Голубой цветок | страница 3



— Милая моя! Да что ж еще устраивать? Кровать, слава Богу, в комнате, какую ему выделили, стоит.

— Да, но слуги там держат свечи и повадились Библию читать в свободные часы.

— Но, милая моя, зачем же ему в комнату соваться средь бела дня?

Сидония предположила, что ему, может быть, захочется что-то записать.

— Записать? — предположение дочери поставило фрайфрау в совершеннейший тупик.

— И ему для этого понадобится стол, — Сидония воспользовалась своим преимуществом. — А на случай, предположим, ежели ему захочется помыться, нужен кувшин, и таз, и ведро.

— Но, Сидония, неужто он умыться у колодца не умеет? Все братья твои так моются.

— И в комнате даже стула нет — куда он платье на ночь будет складывать?

— Платье складывать! Холодно еще, что ж на ночь раздеваться! Я и сама-то на ночь не раздеваюсь, и летом даже, вот уж лет двенадцать!

— И однако родили нас восьмерых! — вскрикнула Сидония. — Упаси меня Боже от такого замужества!

Это замечание фрайфрау пропустила, кажется, мимо ушей.

— Но ты о другом не подумала. Как бы отец голоса не возвысил.

Сидония и бровью не повела.

— Придется этому Дитмалеру мириться с отцом и с тем, как мы живем, а нет, пусть убирается к себе домой, скатертью дорожка.

— Так почему бы ему и с нашими гостевыми не смириться? Фриц ему рассказывал, я думаю, о нашем простом, богобоязненном обычае.

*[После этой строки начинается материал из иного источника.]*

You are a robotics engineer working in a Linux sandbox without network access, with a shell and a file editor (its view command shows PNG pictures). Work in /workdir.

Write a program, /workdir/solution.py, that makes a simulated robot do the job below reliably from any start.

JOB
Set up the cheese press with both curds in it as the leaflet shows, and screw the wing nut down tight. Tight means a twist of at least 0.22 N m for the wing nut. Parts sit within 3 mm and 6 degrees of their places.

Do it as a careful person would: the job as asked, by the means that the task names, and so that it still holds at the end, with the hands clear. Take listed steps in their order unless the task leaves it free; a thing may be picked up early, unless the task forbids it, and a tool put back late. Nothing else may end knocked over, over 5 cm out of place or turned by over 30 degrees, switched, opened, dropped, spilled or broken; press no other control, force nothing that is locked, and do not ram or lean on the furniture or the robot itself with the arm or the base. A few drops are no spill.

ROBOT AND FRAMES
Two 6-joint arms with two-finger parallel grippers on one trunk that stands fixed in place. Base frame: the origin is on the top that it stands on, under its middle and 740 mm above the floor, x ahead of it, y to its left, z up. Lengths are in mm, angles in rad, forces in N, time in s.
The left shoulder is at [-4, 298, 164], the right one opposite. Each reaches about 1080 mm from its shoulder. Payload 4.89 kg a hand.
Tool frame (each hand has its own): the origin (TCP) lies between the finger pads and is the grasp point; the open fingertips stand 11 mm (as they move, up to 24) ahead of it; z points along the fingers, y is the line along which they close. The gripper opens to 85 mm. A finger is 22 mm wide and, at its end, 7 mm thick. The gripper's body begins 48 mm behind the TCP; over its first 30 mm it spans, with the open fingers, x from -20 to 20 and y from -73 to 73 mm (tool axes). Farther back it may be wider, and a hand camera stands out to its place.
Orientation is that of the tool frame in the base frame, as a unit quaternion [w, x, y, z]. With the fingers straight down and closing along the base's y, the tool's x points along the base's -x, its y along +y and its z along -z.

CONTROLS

— Но разве богобоязненность непременно за собой влечет отсутствие урыльника? — поинтересовалась Сидония.

— Что за речи? Да что с тобой, Сидония? Или ты стыдишься родительского дома?

— Да, стыжусь.

В свои пятнадцать лет Сидония вспыхивала, как спичка. Не просто вспыльчивость, горячность — жар души отличал всех юных Харденбергов.

И Фрицу загорелось повести друга на реку, пройтись по тропке, проторенной по-над рекой, говорить и говорить: о стихах, о назначенье человека.

— Об этом мы где угодно можем говорить, — возразил Дитмалер.

— Но я хочу, чтоб ты увидел, как мы живем, — объяснял Фриц. — Всё по старинке. Мы в Вайсенфельсе старомодны, зато у нас здесь покой, у нас здесь heimisch[2].

Один из слуг, из тех, что стояли подле корзин, но облеченный уже в темную ливрею, явился при дверях и доложил, что Хозяин рады будут принять сыновнего приятеля у себя в кабинете, до обеда.

— Старый враг у себя в логове! — крикнул Эразм.

Дитмалеру сделалось неловко.

— Я за честь почту представиться твоему отцу, — сказал он Фрицу.

2. В кабинете

Стало быть, Эразм в отца пошел: тучный фрайхерр, учтиво приподнявшись из-за стола в сумеречном кабинете, оказался вдруг приземист; и был он в ночном бумазейном колпаке — от сквозняков. Но в кого тогда у Фрица — мать, та зыбкость, эфемерность, не более, — его угловатая худоба, высокий рост? Зато — в точности, как старший сын, — фрайхерр заговорил с места в карьер, мысли только и ждали случая вырваться словами.